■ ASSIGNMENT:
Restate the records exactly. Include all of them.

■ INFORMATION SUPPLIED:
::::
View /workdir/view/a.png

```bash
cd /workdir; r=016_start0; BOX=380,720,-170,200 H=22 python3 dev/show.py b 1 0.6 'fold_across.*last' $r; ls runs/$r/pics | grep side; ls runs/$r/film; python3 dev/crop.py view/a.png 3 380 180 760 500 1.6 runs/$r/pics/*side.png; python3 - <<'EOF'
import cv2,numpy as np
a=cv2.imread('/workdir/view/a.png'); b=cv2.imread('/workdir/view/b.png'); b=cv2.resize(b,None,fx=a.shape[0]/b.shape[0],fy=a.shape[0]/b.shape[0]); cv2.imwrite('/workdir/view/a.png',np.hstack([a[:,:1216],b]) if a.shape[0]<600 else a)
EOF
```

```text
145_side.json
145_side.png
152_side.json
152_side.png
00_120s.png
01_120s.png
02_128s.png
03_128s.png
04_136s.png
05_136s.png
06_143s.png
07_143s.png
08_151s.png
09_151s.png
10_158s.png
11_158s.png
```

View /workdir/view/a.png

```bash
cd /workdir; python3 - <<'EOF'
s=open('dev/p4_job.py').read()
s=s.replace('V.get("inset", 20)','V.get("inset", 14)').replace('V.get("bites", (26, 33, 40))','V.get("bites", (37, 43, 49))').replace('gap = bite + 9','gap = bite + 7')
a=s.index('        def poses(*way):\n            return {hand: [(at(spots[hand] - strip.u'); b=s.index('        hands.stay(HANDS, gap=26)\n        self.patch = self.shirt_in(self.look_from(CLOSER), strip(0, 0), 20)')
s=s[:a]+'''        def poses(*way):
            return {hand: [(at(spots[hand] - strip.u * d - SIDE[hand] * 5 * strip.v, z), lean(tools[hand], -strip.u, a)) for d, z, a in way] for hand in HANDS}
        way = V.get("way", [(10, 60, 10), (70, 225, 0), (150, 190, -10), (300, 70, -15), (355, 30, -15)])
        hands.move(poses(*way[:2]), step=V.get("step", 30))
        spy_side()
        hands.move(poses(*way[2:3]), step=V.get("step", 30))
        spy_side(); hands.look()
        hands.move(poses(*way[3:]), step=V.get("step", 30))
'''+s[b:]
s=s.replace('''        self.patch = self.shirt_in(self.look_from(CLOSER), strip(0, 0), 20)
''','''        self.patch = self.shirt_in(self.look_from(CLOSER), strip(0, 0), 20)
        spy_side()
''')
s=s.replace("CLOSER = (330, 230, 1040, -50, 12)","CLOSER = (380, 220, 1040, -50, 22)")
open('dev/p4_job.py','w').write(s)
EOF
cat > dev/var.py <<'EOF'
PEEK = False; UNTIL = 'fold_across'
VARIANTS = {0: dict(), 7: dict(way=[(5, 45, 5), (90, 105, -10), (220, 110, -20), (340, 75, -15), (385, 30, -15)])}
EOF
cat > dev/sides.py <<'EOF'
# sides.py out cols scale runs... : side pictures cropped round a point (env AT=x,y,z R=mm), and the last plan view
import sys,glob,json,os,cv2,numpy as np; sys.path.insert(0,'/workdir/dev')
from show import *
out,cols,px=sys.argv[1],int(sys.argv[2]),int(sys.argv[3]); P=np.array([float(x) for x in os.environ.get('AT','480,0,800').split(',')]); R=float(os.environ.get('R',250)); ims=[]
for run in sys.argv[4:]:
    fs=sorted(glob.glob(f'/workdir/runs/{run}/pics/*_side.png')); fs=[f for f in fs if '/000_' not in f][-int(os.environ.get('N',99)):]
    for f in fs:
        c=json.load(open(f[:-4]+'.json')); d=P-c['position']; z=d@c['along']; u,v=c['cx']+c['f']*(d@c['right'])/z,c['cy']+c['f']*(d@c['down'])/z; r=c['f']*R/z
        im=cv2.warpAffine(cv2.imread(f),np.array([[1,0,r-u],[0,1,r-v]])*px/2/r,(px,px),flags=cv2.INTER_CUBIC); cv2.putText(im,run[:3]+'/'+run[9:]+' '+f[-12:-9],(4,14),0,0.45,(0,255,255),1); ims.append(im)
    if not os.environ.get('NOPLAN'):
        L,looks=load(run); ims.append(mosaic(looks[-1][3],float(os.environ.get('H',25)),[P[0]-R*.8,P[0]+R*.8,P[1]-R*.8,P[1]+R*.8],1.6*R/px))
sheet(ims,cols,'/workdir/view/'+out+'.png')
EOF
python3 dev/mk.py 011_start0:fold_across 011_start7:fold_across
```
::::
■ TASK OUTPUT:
View /workdir/view/a.png

```bash
cd /workdir; r=016_start0; BOX=380,720,-170,200 H=22 python3 dev/show.py b 1 0.6 'fold_across.*last' $r; ls runs/$r/pics | grep side; ls runs/$r/film; python3 dev/crop.py view/a.png 3 380 180 760 500 1.6 runs/$r/pics/*side.png; python3 - <<'EOF'
import cv2,numpy as np
a=cv2.imread('/workdir/view/a.png'); b=cv2.imread('/workdir/view/b.png'); b=cv2.resize(b,None,fx=a.shape[0]/b.shape[0],fy=a.shape[0]/b.shape[0]); cv2.imwrite('/workdir/view/a.png',np.hstack([a[:,:1216],b]) if a.shape[0]<600 else a)
EOF
```

```text
145_side.json
145_side.png
152_side.json
152_side.png
00_120s.png
01_120s.png
02_128s.png
03_128s.png
04_136s.png
05_136s.png
06_143s.png
07_143s.png
08_151s.png
09_151s.png
10_158s.png
11_158s.png
```

View /workdir/view/a.png

```bash
cd /workdir; python3 - <<'EOF'
s=open('dev/p4_job.py').read()
s=s.replace('V.get("inset", 20)','V.get("inset", 14)').replace('V.get("bites", (26, 33, 40))','V.get("bites", (37, 43, 49))').replace('gap = bite + 9','gap = bite + 7')
a=s.index('        def poses(*way):\n            return {hand: [(at(spots[hand] - strip.u'); b=s.index('        hands.stay(HANDS, gap=26)\n        self.patch = self.shirt_in(self.look_from(CLOSER), strip(0, 0), 20)')
s=s[:a]+'''        def poses(*way):
            return {hand: [(at(spots[hand] - strip.u * d - SIDE[hand] * 5 * strip.v, z), lean(tools[hand], -strip.u, a)) for d, z, a in way] for hand in HANDS}
        way = V.get("way", [(10, 60, 10), (70, 225, 0), (150, 190, -10), (300, 70, -15), (355, 30, -15)])
        hands.move(poses(*way[:2]), step=V.get("step", 30))
        spy_side()
        hands.move(poses(*way[2:3]), step=V.get("step", 30))
        spy_side(); hands.look()
        hands.move(poses(*way[3:]), step=V.get("step", 30))
'''+s[b:]
s=s.replace('''        self.patch = self.shirt_in(self.look_from(CLOSER), strip(0, 0), 20)
''','''        self.patch = self.shirt_in(self.look_from(CLOSER), strip(0, 0), 20)
        spy_side()
''')
s=s.replace("CLOSER = (330, 230, 1040, -50, 12)","CLOSER = (380, 220, 1040, -50, 22)")
open('dev/p4_job.py','w').write(s)
EOF
cat > dev/var.py <<'EOF'
PEEK = False; UNTIL = 'fold_across'
VARIANTS = {0: dict(), 7: dict(way=[(5, 45, 5), (90, 105, -10), (220, 110, -20), (340, 75, -15), (385, 30, -15)])}
EOF
cat > dev/sides.py <<'EOF'
# sides.py out cols scale runs... : side pictures cropped round a point (env AT=x,y,z R=mm), and the last plan view
import sys,glob,json,os,cv2,numpy as np; sys.path.insert(0,'/workdir/dev')
from show import *
out,cols,px=sys.argv[1],int(sys.argv[2]),int(sys.argv[3]); P=np.array([float(x) for x in os.environ.get('AT','480,0,800').split(',')]); R=float(os.environ.get('R',250)); ims=[]
for run in sys.argv[4:]:
    fs=sorted(glob.glob(f'/workdir/runs/{run}/pics/*_side.png')); fs=[f for f in fs if '/000_' not in f][-int(os.environ.get('N',99)):]
    for f in fs:
        c=json.load(open(f[:-4]+'.json')); d=P-c['position']; z=d@c['along']; u,v=c['cx']+c['f']*(d@c['right'])/z,c['cy']+c['f']*(d@c['down'])/z; r=c['f']*R/z
        im=cv2.warpAffine(cv2.imread(f),np.array([[1,0,r-u],[0,1,r-v]])*px/2/r,(px,px),flags=cv2.INTER_CUBIC); cv2.putText(im,run[:3]+'/'+run[9:]+' '+f[-12:-9],(4,14),0,0.45,(0,255,255),1); ims.append(im)
    if not os.environ.get('NOPLAN'):
        L,looks=load(run); ims.append(mosaic(looks[-1][3],float(os.environ.get('H',25)),[P[0]-R*.8,P[0]+R*.8,P[1]-R*.8,P[1]+R*.8],1.6*R/px))
sheet(ims,cols,'/workdir/view/'+out+'.png')
EOF
python3 dev/mk.py 011_start0:fold_across 011_start7:fold_across
```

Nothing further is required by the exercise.